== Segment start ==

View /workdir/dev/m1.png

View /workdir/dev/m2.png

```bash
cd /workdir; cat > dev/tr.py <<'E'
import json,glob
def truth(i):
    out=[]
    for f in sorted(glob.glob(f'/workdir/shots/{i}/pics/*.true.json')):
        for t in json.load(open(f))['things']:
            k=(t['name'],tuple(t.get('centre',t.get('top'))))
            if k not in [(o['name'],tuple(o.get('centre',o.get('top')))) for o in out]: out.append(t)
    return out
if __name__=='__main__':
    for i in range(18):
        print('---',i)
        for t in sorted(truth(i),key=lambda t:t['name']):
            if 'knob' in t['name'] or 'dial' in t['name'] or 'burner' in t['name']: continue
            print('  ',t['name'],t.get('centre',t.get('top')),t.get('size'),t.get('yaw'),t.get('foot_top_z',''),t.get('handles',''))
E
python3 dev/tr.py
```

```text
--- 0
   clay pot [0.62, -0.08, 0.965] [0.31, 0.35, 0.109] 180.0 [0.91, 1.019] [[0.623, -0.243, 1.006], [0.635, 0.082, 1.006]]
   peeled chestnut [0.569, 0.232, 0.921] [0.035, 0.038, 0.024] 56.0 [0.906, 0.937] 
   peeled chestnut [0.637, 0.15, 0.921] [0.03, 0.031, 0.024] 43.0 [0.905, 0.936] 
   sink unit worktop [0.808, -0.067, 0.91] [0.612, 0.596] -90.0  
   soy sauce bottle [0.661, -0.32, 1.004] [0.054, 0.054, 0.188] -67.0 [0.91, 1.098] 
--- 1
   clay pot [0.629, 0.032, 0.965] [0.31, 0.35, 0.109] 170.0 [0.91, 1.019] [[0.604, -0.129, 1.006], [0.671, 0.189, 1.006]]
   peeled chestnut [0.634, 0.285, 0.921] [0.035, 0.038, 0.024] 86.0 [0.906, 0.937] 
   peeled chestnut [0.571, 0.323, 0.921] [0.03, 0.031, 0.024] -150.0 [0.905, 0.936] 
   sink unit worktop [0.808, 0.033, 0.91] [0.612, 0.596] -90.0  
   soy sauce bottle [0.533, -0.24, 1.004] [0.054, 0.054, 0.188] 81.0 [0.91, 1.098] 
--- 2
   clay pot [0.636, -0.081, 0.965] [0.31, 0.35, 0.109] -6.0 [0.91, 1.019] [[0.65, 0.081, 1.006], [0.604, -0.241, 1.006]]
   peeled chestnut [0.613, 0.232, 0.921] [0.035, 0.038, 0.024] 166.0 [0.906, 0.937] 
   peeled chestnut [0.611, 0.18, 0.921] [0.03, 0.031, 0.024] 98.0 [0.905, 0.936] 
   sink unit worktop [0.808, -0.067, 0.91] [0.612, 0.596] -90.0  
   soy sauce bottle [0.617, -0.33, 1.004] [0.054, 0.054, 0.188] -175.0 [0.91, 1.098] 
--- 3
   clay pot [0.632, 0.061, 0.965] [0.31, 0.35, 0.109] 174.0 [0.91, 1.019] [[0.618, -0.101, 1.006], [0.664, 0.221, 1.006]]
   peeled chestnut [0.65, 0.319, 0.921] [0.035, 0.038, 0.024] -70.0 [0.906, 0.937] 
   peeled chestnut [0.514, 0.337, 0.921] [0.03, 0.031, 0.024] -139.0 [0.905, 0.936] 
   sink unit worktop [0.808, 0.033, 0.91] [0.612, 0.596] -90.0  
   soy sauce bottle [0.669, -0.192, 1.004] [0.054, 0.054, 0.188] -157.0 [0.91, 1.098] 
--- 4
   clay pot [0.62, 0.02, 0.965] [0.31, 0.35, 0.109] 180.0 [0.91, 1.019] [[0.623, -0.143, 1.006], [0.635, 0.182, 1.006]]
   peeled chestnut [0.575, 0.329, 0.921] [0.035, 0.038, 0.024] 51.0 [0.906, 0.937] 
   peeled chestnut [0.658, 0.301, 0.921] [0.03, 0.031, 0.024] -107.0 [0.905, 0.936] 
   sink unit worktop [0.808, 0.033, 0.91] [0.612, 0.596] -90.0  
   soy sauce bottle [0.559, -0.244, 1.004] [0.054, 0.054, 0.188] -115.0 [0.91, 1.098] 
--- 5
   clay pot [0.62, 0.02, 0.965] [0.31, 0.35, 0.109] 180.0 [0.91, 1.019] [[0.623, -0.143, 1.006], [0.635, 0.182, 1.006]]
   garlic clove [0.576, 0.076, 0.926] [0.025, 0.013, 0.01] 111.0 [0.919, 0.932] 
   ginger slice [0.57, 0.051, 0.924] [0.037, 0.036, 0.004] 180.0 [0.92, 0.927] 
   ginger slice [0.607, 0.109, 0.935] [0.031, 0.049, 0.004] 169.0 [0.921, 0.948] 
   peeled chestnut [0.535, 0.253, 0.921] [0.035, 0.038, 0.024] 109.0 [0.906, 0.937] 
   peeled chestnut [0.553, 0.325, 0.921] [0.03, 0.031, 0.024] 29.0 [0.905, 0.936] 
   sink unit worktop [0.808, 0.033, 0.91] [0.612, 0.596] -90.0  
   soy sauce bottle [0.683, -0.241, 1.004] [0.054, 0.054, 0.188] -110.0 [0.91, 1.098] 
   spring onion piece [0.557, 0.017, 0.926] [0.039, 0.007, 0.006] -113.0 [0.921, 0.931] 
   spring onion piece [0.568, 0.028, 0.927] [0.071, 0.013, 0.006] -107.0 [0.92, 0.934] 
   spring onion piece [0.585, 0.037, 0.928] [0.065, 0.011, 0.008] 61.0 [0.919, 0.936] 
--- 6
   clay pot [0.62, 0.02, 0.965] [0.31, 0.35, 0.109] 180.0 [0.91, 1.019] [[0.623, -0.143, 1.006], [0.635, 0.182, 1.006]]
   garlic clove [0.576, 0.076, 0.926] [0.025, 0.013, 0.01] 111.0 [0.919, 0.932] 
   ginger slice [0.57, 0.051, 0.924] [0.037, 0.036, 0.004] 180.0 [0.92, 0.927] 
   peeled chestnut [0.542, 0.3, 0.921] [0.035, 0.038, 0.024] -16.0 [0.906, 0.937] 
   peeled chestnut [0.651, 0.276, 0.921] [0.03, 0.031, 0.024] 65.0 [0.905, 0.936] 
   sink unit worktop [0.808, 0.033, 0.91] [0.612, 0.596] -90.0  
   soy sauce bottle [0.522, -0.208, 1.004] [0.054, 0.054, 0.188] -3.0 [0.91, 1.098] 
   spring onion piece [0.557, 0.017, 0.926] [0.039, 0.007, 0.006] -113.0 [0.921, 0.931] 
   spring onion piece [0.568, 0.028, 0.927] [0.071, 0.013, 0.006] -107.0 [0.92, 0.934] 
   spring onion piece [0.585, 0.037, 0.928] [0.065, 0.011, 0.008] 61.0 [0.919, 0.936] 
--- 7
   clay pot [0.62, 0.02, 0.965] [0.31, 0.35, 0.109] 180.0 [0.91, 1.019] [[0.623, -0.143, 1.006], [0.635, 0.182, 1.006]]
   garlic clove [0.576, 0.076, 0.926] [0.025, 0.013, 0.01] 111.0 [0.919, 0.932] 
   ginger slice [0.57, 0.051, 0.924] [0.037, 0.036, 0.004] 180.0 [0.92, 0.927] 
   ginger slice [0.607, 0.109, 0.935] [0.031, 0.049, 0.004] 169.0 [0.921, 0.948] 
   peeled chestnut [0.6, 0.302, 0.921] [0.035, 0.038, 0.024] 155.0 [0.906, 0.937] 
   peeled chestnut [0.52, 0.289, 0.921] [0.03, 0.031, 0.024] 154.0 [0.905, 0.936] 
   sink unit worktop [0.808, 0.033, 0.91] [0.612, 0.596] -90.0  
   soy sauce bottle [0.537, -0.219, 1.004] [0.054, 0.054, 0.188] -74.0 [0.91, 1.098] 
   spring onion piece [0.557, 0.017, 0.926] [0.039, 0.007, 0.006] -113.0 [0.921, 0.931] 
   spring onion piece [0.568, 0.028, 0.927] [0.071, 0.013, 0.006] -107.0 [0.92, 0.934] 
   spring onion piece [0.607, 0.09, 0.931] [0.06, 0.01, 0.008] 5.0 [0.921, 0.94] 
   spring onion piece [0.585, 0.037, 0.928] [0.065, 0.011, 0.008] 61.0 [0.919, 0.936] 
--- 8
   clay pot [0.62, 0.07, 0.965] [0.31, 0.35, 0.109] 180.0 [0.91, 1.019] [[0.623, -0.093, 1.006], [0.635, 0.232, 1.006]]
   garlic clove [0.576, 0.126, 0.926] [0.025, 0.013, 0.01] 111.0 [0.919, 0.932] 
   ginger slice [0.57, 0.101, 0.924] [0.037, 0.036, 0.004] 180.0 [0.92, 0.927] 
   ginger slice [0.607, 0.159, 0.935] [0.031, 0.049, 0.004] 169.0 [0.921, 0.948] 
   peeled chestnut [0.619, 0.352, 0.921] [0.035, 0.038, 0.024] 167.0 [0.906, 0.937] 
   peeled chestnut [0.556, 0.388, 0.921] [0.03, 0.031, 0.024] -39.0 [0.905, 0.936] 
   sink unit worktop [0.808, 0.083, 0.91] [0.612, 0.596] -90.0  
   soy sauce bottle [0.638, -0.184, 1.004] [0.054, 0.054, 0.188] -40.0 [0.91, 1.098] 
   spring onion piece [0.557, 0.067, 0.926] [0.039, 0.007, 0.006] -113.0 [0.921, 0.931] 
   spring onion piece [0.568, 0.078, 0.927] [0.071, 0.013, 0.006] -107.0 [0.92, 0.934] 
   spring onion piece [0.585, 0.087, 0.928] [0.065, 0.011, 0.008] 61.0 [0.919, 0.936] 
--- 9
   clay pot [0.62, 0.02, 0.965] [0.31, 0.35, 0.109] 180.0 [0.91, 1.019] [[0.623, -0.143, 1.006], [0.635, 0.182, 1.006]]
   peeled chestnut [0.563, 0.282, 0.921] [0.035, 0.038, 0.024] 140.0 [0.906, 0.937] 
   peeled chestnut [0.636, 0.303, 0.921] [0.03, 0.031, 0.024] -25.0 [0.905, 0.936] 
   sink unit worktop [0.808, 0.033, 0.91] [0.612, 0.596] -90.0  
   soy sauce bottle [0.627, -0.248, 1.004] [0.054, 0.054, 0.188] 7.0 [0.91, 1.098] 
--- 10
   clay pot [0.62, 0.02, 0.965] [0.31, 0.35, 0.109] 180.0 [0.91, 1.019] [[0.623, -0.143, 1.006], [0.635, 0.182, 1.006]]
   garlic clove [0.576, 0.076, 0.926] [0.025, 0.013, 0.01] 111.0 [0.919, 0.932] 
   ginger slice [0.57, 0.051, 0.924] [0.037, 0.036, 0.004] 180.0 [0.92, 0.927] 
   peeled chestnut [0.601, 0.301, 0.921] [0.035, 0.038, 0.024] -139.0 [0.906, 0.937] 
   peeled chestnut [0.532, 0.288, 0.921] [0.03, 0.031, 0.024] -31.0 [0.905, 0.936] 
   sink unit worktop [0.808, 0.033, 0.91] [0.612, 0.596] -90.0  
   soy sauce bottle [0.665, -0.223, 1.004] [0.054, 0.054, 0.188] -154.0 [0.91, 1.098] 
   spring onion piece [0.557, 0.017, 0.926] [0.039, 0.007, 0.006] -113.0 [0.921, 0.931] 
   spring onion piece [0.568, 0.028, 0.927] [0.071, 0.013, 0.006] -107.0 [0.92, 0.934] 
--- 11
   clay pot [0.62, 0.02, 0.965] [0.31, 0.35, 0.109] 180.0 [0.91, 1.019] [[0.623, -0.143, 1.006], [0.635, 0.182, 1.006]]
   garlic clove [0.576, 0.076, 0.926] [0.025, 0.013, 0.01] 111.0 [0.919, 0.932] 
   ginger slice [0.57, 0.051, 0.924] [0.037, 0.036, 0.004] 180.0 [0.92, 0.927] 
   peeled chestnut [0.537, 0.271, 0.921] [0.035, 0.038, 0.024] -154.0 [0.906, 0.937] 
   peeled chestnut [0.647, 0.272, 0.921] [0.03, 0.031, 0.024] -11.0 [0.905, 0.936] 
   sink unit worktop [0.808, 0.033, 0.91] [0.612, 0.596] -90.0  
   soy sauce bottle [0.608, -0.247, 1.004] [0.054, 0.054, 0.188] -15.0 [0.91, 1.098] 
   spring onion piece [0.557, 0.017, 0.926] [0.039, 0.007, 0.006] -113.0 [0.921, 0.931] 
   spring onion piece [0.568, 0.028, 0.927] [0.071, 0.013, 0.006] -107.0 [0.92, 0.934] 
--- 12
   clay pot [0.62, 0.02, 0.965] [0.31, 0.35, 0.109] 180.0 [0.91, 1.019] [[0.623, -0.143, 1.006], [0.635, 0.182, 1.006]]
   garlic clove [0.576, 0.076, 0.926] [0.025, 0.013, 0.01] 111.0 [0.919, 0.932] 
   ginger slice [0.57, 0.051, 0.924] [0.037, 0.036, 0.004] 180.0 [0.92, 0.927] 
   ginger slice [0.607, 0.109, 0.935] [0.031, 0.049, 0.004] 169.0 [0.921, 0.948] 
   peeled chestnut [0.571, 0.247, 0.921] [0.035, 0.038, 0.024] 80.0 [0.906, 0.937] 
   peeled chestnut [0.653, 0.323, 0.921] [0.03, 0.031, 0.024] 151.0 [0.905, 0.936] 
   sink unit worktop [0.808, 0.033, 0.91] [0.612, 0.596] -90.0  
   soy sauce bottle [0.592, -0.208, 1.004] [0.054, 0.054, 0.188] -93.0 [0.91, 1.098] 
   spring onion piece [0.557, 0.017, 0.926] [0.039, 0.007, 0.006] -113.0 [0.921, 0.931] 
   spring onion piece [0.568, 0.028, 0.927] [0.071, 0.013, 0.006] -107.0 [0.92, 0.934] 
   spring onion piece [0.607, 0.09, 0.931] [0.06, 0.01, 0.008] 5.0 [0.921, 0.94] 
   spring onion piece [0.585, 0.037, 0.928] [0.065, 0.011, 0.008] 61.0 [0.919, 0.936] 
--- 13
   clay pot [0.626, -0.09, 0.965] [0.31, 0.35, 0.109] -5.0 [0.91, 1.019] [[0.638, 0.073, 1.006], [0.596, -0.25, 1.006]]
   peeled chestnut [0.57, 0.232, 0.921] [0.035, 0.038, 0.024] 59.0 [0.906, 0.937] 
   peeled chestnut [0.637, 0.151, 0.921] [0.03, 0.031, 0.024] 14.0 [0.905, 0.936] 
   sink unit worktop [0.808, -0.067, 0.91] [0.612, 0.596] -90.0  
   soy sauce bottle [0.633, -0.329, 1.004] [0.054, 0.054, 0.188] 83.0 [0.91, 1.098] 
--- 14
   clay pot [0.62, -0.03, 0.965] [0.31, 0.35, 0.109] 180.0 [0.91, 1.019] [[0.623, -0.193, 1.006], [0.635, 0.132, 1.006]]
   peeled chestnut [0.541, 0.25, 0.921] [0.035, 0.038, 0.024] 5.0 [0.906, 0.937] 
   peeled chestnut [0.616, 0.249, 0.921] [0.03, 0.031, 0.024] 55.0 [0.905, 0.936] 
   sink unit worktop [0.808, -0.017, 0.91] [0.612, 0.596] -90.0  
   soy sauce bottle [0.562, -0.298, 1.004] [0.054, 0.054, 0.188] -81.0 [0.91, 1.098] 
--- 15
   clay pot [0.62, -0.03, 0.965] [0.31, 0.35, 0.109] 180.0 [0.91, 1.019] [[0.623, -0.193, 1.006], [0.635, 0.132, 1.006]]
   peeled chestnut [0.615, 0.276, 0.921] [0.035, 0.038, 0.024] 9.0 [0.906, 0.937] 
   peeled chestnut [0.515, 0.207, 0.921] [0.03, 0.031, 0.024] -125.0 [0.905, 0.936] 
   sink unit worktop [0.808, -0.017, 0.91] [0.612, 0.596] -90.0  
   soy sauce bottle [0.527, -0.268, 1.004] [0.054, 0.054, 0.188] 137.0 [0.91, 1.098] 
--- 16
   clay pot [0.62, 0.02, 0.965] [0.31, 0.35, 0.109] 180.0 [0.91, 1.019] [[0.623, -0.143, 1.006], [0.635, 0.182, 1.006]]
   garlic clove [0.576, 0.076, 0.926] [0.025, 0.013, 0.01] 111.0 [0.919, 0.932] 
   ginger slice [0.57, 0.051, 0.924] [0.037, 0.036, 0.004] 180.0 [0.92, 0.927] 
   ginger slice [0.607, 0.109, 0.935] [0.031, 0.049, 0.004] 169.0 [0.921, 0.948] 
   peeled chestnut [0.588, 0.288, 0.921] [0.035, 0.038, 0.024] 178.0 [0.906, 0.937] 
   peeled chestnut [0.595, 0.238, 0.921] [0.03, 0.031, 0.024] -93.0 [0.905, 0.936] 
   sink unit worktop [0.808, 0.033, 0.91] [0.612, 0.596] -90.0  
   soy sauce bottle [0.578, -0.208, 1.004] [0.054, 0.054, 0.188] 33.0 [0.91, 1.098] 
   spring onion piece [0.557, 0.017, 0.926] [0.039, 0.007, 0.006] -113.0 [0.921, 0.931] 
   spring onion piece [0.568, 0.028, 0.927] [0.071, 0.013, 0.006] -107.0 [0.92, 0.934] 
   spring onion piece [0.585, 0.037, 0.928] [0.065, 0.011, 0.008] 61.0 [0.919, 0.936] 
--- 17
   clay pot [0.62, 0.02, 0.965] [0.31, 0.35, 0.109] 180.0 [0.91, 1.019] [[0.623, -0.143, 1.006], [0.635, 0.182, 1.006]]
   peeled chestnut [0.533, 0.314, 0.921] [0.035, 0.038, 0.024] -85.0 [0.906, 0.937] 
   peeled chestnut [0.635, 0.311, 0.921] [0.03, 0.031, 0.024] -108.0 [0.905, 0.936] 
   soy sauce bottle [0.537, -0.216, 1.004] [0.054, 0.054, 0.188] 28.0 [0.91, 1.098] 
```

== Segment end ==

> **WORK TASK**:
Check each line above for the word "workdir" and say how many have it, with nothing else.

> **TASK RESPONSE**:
4